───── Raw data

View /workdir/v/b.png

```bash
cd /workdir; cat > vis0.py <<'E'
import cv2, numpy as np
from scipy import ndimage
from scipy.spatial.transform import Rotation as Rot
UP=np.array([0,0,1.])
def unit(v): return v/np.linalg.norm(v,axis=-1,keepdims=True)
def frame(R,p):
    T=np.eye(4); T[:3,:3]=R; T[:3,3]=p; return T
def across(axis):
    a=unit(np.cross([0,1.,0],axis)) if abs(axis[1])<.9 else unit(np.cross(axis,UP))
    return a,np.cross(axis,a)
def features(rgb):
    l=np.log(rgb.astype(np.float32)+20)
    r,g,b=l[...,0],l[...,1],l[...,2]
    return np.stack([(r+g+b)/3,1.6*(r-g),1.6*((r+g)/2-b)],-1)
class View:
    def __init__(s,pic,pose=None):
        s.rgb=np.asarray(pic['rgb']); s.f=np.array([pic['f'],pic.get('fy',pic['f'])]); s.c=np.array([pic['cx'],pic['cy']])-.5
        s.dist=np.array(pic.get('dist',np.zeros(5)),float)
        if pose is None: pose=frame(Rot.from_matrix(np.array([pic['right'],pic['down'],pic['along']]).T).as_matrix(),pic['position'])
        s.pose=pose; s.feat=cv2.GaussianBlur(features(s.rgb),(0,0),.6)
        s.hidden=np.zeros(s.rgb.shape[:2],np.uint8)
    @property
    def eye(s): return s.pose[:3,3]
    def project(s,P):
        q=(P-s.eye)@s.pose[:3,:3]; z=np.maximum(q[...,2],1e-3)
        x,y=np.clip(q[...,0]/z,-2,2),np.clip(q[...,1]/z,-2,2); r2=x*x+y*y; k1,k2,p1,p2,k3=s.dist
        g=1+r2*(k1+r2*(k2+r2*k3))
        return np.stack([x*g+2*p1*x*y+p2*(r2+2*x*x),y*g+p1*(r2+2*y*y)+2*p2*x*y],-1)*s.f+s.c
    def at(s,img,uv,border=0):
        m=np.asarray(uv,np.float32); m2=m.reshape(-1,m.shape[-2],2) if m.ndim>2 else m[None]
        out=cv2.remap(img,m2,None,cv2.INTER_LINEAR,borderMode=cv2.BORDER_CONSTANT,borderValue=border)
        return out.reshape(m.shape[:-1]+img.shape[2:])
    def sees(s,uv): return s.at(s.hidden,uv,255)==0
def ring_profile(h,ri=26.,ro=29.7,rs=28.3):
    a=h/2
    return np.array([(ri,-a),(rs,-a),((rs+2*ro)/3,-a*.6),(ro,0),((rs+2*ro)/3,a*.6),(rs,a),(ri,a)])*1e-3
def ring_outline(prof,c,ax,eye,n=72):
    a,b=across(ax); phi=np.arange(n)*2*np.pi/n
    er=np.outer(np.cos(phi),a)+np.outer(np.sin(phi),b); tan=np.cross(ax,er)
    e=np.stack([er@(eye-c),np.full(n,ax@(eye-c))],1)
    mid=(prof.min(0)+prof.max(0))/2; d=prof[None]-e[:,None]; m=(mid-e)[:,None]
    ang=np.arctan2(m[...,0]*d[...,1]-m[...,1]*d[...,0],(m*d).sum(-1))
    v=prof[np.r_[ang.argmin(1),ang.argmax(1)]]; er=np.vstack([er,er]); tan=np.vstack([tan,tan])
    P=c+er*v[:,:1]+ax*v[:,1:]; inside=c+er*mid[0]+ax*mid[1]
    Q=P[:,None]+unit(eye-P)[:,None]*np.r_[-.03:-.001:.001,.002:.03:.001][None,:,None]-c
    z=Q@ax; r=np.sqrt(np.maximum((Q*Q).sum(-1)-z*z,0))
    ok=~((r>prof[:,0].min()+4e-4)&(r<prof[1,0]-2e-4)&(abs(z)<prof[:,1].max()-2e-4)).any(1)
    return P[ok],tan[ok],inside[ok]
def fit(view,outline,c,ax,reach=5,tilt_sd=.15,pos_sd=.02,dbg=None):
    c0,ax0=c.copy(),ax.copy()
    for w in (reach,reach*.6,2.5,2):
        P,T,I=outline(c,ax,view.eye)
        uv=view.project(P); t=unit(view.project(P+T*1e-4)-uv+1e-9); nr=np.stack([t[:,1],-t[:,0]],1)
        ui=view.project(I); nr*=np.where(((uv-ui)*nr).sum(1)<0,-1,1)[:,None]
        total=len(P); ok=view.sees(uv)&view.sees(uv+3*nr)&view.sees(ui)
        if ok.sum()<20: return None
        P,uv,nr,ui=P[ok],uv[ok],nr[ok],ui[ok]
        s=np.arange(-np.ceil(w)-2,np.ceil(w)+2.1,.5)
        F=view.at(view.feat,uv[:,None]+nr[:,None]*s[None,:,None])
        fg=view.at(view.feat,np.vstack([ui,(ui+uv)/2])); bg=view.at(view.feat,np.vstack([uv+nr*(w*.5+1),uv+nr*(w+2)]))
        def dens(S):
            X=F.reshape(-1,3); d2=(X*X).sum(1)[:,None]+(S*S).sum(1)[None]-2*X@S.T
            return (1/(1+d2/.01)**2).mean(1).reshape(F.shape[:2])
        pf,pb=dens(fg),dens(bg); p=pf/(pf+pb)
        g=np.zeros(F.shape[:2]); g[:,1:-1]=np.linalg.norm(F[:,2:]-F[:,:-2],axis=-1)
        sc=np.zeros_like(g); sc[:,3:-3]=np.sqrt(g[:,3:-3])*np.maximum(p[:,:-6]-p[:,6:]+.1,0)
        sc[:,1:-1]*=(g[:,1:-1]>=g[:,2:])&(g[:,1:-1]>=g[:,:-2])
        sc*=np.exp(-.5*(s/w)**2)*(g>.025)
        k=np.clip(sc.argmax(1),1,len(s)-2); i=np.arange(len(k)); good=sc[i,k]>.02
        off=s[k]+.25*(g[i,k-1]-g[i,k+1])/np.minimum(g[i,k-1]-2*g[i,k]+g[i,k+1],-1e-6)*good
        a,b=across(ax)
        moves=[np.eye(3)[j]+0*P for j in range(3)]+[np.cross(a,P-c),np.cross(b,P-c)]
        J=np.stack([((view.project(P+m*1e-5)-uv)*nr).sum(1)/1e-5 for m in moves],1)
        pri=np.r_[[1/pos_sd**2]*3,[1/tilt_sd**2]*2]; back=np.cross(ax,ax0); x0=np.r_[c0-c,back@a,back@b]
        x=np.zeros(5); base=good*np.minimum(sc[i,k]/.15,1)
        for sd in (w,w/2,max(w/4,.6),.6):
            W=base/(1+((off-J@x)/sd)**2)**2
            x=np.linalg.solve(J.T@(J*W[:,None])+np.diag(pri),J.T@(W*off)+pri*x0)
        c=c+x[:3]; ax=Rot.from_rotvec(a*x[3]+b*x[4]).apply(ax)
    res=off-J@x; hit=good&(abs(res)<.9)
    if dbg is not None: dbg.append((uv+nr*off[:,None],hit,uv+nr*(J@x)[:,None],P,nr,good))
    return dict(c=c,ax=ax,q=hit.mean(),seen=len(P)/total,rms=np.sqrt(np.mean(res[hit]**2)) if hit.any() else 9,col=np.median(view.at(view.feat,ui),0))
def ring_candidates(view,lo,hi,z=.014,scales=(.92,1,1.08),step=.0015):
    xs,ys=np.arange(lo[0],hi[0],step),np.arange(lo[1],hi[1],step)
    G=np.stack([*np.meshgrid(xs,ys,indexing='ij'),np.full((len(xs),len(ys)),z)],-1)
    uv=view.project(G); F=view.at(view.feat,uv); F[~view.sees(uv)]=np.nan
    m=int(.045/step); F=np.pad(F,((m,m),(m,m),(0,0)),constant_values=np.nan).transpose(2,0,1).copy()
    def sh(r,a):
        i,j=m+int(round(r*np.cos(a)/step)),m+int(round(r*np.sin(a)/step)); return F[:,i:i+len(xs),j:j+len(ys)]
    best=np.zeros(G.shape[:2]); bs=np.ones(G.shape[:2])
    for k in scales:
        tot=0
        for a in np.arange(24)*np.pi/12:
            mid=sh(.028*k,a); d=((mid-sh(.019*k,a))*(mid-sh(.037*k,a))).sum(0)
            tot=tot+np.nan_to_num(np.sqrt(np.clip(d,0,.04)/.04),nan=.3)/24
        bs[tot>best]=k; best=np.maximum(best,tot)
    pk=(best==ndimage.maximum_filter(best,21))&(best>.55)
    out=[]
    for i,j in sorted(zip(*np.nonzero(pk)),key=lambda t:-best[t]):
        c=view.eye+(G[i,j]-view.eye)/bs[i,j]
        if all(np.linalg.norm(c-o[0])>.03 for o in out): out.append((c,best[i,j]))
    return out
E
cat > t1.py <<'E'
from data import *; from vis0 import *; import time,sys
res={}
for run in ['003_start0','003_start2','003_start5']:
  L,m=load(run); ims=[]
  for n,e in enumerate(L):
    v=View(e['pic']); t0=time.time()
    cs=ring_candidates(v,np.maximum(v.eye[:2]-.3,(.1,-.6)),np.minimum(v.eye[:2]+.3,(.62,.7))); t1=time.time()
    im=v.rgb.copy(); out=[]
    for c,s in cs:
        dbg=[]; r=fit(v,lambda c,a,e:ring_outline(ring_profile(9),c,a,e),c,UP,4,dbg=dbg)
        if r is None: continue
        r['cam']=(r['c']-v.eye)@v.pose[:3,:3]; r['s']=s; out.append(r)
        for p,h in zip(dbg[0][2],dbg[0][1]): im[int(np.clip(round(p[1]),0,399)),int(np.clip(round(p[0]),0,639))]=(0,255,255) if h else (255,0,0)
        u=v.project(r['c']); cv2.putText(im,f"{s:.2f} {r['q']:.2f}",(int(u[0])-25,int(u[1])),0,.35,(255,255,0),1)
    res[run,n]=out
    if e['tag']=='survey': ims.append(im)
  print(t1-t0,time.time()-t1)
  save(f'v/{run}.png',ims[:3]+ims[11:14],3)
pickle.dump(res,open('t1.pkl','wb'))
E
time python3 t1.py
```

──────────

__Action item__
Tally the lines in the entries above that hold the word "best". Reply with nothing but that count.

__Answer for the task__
5